- Born: Charlotte Hunter Tansey c. 1922 Montreal, Quebec, Canada
- Died: 26 August 2010 (aged 89) Montreal, Quebec, Canada

Academic background
- Education: Université de Montréal (BA) McGill University (MA)

Academic work
- Institutions: Thomas More Institute

= Charlotte Tansey =

Canadian educator, academic and writer

Charlotte Hunter Tansey (c. 1922 – 26 August 2010) was a Canadian academic, educator and writer who founded the Thomas More Institute for Adult Education in Montreal, in 1945.

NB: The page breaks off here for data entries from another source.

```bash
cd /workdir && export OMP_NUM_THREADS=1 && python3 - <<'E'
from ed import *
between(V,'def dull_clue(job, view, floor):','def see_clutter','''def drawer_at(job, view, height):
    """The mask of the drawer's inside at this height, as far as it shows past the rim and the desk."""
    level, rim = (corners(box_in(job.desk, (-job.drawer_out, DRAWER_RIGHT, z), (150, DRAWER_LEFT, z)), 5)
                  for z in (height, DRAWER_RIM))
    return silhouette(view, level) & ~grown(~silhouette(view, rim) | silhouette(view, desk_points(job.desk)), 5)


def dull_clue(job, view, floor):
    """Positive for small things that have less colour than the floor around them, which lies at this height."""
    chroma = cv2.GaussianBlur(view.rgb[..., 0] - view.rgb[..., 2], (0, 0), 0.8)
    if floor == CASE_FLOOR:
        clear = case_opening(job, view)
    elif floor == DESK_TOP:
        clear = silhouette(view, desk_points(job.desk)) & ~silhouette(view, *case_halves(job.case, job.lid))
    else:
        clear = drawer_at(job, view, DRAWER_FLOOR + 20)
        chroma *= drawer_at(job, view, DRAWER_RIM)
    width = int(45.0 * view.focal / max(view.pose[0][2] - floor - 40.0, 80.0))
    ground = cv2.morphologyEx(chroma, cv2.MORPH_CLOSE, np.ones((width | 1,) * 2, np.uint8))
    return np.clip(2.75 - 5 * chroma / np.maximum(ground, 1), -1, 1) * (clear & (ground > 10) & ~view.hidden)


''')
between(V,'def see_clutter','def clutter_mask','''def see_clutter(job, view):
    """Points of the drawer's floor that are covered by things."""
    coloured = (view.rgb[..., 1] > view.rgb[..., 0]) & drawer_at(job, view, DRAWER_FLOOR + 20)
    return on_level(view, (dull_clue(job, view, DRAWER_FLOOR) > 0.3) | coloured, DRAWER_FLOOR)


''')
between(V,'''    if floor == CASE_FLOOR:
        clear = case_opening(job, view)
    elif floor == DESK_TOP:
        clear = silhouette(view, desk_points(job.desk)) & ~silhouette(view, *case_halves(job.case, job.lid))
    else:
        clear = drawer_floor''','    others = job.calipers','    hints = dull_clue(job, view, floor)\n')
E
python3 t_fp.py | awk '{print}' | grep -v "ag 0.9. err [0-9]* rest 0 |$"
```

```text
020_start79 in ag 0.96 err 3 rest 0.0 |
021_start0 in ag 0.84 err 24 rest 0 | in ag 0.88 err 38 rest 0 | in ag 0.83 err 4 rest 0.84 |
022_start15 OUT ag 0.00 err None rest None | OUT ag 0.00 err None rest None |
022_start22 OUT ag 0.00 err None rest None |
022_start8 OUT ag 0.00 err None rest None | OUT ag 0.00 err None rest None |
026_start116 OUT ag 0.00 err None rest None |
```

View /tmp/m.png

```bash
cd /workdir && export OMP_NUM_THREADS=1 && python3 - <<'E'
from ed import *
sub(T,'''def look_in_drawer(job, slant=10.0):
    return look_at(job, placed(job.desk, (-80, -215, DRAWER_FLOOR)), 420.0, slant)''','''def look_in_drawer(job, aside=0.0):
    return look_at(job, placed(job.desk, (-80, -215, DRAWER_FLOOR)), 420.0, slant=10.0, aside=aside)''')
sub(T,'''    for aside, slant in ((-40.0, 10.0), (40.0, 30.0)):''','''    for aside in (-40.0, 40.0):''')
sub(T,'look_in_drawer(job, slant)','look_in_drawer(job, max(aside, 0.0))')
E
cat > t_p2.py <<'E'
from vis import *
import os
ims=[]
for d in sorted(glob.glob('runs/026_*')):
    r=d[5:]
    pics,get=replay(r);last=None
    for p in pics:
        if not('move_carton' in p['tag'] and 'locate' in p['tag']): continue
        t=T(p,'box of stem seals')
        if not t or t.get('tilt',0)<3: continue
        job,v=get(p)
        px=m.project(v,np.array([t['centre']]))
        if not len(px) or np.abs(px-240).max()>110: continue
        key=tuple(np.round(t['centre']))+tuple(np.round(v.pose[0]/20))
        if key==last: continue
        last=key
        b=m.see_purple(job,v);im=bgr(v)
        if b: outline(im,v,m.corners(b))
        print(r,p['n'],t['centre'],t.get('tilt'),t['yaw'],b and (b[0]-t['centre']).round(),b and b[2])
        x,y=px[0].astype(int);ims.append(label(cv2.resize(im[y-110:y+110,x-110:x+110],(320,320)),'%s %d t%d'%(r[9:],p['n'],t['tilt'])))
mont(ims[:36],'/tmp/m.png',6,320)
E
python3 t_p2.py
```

== Early life and education ==
Charlotte Tansey was born in Montreal, Quebec, the daughter of Michael Tansey and Charlotte Hunter. She had a brother, Peter, and sisters Barbara, Carol and Mary. She studied English literature at College Marguerite Bourgeoys of the Université de Montréal, earning a Bachelor of Arts in 1943, and then received her Master of Arts from McGill University in 1946. She wrote her thesis about Gertrude Stein.

== Career ==
She was a founding director of the Thomas More Institute for Adult Education in 1945, and was later its president for 18 years up until her retirement in 1998. The institute was set up to make it easier to pursue an undergraduate degree by taking night classes. The educational philosophy valued question and debate rather than lectures. The school was affiliated first with the Université de Montréal, and later with Bishop's University.

Her scholarly publications included co-authorship of "Creative Memory: Five Suggestions for Categorization of Adult Learning" (Adult Education Quarterly; 1974) and Caring about Meaning: patterns in the life of Bernard Lonergan (1982). She also received honorary doctorates from Concordia University, Bishop's and Burlington College.

== Personal life ==
She died at age 89, from kidney failure, on 26 August 2010 at Jewish General Hospital in Montreal.